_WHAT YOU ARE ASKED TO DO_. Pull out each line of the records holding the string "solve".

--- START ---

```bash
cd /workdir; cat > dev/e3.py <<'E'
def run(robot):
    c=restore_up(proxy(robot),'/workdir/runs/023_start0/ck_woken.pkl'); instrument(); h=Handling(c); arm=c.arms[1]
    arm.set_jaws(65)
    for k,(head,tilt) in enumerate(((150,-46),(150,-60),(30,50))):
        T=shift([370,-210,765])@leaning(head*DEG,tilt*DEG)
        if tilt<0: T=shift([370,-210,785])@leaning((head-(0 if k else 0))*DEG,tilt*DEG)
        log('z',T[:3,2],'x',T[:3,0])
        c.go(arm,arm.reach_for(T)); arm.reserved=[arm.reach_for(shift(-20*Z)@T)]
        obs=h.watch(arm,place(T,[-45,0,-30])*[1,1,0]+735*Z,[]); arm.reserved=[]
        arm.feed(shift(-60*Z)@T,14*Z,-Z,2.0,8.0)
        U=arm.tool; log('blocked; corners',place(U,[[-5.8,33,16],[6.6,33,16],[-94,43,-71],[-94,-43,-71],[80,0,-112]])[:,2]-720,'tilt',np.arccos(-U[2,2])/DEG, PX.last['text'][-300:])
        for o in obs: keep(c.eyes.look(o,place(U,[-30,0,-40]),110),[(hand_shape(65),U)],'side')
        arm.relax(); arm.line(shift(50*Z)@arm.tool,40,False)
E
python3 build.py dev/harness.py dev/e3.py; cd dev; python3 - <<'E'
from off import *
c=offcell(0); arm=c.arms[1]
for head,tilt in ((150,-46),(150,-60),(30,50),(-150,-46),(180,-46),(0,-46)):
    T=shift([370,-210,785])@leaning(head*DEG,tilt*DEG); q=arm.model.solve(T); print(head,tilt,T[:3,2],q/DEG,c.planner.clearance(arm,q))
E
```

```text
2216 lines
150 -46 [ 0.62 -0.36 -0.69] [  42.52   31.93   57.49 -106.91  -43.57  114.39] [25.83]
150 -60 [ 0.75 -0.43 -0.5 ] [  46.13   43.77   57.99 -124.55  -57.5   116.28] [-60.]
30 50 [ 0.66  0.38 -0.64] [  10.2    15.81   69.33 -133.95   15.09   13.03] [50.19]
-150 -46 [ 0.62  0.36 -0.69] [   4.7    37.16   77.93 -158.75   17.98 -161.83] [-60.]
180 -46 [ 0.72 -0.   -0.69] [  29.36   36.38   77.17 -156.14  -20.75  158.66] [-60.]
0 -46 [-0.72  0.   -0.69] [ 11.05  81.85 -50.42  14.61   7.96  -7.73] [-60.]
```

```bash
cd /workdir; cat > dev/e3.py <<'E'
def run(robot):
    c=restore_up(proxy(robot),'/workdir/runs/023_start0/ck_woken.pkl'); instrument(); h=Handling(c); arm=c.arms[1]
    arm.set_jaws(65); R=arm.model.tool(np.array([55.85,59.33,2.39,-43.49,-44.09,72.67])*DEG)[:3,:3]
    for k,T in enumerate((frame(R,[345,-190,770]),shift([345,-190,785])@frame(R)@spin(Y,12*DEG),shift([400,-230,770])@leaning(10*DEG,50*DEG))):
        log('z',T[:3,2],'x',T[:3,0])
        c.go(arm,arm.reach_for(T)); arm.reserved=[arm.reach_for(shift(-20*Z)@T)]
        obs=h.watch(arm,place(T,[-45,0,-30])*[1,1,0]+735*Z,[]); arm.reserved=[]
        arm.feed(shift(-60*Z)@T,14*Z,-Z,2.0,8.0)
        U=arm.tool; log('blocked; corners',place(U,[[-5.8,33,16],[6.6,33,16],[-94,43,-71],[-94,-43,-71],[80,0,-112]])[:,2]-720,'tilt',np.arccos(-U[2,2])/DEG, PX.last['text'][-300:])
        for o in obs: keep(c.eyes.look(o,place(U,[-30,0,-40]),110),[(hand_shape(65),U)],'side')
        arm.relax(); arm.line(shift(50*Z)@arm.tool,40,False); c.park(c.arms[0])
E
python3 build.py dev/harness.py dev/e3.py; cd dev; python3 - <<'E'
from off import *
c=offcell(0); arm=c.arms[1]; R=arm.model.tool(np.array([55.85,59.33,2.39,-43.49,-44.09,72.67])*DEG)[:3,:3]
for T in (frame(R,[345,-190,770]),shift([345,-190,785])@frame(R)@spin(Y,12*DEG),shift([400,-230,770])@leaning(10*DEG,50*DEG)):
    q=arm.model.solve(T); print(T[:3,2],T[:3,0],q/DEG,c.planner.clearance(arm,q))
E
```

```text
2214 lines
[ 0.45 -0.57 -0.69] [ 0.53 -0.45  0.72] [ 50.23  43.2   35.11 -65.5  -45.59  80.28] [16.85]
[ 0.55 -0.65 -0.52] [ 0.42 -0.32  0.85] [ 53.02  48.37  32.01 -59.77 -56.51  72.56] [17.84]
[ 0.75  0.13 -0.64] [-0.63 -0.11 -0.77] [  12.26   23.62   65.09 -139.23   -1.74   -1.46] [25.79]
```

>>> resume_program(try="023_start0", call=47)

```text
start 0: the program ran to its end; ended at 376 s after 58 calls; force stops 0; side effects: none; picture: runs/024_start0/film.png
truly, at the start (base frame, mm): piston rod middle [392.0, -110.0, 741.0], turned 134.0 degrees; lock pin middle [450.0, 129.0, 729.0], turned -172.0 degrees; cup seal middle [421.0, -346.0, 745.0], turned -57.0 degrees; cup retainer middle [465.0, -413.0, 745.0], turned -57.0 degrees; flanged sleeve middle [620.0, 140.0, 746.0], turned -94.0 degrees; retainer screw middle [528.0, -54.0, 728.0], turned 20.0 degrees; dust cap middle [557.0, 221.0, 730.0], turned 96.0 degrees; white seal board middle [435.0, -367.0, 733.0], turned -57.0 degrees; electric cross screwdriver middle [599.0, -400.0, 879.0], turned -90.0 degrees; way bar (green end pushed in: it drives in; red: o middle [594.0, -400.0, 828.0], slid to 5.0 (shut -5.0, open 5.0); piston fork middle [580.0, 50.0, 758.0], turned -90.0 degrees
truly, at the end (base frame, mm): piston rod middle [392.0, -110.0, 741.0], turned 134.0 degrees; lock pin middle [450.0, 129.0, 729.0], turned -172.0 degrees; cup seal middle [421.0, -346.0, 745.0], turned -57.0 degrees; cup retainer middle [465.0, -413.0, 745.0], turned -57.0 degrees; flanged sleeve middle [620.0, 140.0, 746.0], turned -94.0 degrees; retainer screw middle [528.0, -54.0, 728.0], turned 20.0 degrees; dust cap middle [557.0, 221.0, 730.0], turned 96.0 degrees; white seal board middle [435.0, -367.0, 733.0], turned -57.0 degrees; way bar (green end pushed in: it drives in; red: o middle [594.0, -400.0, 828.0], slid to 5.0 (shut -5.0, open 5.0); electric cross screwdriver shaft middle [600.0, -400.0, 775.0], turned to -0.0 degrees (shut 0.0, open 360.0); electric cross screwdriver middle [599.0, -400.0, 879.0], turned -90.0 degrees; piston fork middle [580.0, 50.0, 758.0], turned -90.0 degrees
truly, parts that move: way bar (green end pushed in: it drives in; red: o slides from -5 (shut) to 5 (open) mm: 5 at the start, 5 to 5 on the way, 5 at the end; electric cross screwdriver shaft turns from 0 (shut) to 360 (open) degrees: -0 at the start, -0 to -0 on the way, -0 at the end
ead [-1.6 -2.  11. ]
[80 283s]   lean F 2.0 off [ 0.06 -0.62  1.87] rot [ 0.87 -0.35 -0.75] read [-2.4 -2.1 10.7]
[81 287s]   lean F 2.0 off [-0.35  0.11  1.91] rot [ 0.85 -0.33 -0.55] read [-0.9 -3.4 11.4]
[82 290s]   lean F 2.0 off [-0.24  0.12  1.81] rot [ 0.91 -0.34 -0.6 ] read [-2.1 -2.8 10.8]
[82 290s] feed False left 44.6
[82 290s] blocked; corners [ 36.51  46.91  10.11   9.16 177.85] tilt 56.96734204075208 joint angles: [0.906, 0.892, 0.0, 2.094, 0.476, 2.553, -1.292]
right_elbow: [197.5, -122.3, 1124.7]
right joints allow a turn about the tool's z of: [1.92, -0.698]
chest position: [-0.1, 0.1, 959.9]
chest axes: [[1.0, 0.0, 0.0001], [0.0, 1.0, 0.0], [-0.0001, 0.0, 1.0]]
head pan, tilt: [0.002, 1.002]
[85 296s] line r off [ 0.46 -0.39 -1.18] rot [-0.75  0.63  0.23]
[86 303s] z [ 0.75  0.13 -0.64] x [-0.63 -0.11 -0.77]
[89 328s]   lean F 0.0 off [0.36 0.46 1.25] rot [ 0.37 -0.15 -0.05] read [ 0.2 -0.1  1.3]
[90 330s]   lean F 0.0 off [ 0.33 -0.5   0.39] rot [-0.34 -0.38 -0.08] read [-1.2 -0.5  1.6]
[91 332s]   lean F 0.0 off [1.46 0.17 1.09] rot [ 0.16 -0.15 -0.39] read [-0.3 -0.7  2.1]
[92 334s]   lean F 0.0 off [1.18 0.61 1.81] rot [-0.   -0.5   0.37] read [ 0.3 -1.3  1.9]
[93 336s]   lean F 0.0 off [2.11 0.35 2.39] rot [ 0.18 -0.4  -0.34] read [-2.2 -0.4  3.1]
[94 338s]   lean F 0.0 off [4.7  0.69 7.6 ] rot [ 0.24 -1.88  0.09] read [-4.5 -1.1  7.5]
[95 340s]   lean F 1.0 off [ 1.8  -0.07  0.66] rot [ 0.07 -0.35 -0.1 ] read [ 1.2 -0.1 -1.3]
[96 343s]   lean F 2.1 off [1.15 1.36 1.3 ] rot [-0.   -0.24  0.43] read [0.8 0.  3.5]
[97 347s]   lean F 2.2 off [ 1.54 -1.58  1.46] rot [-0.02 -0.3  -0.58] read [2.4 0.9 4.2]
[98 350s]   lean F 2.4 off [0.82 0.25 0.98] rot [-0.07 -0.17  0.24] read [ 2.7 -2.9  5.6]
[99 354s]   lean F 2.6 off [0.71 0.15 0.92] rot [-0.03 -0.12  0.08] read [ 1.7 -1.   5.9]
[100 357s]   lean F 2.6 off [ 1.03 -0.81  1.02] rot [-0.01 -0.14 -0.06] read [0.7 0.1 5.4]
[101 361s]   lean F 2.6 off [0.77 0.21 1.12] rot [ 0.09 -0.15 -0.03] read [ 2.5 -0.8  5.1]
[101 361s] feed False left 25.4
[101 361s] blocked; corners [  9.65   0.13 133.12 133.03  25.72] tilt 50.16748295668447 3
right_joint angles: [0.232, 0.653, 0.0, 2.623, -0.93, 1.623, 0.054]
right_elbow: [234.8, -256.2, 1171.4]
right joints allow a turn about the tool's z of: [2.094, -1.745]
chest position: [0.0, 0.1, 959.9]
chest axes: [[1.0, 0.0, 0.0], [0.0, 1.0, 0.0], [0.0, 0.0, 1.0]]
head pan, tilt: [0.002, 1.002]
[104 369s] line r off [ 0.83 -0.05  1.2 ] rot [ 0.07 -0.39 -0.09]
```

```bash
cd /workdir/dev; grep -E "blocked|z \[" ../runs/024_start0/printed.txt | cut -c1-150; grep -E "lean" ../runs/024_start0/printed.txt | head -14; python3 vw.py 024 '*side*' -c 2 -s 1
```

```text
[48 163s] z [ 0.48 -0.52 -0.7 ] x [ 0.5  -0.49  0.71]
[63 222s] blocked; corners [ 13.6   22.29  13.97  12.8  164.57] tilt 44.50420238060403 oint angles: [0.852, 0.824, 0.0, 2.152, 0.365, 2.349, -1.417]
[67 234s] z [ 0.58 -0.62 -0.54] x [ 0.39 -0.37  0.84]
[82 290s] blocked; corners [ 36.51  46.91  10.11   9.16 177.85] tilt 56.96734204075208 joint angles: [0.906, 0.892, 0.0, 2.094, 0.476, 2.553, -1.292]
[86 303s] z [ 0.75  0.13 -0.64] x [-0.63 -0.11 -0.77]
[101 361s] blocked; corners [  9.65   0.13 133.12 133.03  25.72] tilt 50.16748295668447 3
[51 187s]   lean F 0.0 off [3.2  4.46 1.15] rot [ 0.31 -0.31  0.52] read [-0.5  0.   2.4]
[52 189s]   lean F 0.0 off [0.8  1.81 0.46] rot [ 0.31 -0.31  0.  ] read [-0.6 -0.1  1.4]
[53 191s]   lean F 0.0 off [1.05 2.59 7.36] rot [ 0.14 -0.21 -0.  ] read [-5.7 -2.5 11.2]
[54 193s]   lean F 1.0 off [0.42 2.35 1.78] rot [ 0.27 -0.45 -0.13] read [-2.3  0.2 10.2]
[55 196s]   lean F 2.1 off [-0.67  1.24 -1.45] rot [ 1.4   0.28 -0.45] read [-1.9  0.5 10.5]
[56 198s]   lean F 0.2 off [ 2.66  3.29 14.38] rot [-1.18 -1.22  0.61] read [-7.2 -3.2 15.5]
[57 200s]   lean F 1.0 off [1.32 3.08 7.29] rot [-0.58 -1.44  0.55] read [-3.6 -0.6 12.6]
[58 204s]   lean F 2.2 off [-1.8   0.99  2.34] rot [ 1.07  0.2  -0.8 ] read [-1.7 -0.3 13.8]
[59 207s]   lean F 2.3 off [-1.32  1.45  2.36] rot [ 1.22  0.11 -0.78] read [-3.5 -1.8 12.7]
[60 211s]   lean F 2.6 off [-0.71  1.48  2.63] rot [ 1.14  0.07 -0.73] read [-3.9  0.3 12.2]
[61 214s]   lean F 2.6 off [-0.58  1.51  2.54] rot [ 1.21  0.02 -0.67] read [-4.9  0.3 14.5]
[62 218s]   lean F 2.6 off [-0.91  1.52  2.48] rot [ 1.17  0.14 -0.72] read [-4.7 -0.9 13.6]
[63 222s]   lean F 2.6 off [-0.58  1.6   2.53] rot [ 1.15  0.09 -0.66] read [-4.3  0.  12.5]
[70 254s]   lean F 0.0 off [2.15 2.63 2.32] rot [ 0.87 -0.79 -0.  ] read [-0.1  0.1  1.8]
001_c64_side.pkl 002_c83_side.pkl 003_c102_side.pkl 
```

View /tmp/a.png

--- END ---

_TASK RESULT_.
    T=shift([370,-210,785])@leaning(head*DEG,tilt*DEG); q=arm.model.solve(T); print(head,tilt,T[:3,2],q/DEG,c.planner.clearance(arm,q))
    q=arm.model.solve(T); print(T[:3,2],T[:3,0],q/DEG,c.planner.clearance(arm,q))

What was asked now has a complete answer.